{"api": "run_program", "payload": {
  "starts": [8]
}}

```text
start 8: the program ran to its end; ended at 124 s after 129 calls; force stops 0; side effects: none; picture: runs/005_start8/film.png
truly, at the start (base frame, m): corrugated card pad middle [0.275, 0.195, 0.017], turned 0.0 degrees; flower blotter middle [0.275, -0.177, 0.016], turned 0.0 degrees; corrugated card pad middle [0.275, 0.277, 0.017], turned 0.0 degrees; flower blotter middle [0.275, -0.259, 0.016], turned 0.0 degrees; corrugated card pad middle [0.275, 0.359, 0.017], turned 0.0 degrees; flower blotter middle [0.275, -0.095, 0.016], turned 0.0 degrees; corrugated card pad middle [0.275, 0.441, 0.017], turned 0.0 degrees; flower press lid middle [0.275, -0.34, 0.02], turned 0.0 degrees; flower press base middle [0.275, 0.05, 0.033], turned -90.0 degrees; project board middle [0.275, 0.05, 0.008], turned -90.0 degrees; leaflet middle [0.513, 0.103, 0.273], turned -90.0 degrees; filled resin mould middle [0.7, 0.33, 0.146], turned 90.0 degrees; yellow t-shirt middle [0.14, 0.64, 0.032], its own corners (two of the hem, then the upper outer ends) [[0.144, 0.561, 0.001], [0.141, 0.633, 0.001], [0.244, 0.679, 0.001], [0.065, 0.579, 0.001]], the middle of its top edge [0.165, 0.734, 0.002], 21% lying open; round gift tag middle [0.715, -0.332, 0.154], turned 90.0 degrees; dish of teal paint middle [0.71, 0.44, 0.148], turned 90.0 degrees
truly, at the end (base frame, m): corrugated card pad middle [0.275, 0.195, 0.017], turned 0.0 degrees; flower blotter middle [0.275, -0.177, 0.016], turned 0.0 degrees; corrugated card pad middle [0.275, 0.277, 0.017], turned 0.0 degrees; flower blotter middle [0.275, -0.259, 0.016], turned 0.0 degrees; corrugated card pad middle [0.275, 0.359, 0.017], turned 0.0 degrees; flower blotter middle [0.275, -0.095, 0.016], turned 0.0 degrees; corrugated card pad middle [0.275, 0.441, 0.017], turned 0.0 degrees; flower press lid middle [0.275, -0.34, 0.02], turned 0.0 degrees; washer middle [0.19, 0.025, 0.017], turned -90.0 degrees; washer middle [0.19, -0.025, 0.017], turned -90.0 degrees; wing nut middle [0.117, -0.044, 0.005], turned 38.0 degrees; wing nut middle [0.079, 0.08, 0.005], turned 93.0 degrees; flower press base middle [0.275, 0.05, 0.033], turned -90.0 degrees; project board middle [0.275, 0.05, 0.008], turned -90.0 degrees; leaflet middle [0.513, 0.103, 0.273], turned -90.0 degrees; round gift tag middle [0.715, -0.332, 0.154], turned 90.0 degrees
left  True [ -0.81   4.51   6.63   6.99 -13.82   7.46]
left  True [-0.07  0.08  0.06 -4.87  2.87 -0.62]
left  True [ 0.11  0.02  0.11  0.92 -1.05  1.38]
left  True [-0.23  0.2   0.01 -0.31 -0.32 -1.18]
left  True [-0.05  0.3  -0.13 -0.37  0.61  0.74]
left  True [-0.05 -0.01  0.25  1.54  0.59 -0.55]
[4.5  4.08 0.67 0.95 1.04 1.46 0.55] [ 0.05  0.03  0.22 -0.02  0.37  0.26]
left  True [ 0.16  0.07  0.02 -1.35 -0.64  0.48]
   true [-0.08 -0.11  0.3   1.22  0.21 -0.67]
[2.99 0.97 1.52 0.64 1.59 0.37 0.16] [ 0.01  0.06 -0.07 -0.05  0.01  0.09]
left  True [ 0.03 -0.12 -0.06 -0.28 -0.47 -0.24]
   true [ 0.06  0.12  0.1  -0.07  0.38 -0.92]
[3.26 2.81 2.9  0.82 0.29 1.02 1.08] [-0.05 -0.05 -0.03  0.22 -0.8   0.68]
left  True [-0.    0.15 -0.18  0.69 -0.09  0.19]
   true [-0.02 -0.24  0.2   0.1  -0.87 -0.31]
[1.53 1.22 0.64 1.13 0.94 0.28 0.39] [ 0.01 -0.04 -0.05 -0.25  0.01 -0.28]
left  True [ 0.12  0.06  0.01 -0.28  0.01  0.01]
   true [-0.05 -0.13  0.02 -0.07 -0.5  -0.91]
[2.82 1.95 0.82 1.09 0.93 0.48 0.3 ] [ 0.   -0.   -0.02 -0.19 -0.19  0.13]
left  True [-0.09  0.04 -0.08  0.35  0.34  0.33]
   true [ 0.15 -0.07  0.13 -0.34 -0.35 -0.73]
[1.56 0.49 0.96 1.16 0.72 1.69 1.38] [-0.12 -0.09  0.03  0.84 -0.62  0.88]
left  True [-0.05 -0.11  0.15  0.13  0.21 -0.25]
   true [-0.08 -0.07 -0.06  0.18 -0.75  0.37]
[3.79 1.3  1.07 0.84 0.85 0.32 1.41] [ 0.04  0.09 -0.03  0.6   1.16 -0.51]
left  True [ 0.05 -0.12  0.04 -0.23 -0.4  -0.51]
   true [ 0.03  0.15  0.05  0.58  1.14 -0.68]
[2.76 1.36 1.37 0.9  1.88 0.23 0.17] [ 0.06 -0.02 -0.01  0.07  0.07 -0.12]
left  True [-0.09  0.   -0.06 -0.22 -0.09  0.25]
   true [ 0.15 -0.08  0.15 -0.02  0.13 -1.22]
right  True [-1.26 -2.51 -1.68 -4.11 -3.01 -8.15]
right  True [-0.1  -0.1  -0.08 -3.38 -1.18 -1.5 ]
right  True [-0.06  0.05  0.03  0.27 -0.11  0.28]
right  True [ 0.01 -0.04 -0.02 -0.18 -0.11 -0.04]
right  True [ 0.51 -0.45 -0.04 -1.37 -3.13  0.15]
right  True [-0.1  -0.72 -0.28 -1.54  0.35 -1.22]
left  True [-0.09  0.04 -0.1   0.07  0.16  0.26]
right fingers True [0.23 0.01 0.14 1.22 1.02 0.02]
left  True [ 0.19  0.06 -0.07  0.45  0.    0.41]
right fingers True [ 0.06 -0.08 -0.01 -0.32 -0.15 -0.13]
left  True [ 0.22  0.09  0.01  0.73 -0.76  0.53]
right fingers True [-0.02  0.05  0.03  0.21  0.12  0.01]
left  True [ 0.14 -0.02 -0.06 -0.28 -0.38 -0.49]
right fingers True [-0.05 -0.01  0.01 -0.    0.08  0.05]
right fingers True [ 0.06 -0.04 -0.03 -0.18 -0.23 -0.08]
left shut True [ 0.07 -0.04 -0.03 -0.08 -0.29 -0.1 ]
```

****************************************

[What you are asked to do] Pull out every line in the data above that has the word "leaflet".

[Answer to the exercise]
truly, at the start (base frame, m): corrugated card pad middle [0.275, 0.195, 0.017], turned 0.0 degrees; flower blotter middle [0.275, -0.177, 0.016], turned 0.0 degrees; corrugated card pad middle [0.275, 0.277, 0.017], turned 0.0 degrees; flower blotter middle [0.275, -0.259, 0.016], turned 0.0 degrees; corrugated card pad middle [0.275, 0.359, 0.017], turned 0.0 degrees; flower blotter middle [0.275, -0.095, 0.016], turned 0.0 degrees; corrugated card pad middle [0.275, 0.441, 0.017], turned 0.0 degrees; flower press lid middle [0.275, -0.34, 0.02], turned 0.0 degrees; flower press base middle [0.275, 0.05, 0.033], turned -90.0 degrees; project board middle [0.275, 0.05, 0.008], turned -90.0 degrees; leaflet middle [0.513, 0.103, 0.273], turned -90.0 degrees; filled resin mould middle [0.7, 0.33, 0.146], turned 90.0 degrees; yellow t-shirt middle [0.14, 0.64, 0.032], its own corners (two of the hem, then the upper outer ends) [[0.144, 0.561, 0.001], [0.141, 0.633, 0.001], [0.244, 0.679, 0.001], [0.065, 0.579, 0.001]], the middle of its top edge [0.165, 0.734, 0.002], 21% lying open; round gift tag middle [0.715, -0.332, 0.154], turned 90.0 degrees; dish of teal paint middle [0.71, 0.44, 0.148], turned 90.0 degrees
truly, at the end (base frame, m): corrugated card pad middle [0.275, 0.195, 0.017], turned 0.0 degrees; flower blotter middle [0.275, -0.177, 0.016], turned 0.0 degrees; corrugated card pad middle [0.275, 0.277, 0.017], turned 0.0 degrees; flower blotter middle [0.275, -0.259, 0.016], turned 0.0 degrees; corrugated card pad middle [0.275, 0.359, 0.017], turned 0.0 degrees; flower blotter middle [0.275, -0.095, 0.016], turned 0.0 degrees; corrugated card pad middle [0.275, 0.441, 0.017], turned 0.0 degrees; flower press lid middle [0.275, -0.34, 0.02], turned 0.0 degrees; washer middle [0.19, 0.025, 0.017], turned -90.0 degrees; washer middle [0.19, -0.025, 0.017], turned -90.0 degrees; wing nut middle [0.117, -0.044, 0.005], turned 38.0 degrees; wing nut middle [0.079, 0.08, 0.005], turned 93.0 degrees; flower press base middle [0.275, 0.05, 0.033], turned -90.0 degrees; project board middle [0.275, 0.05, 0.008], turned -90.0 degrees; leaflet middle [0.513, 0.103, 0.273], turned -90.0 degrees; round gift tag middle [0.715, -0.332, 0.154], turned 90.0 degrees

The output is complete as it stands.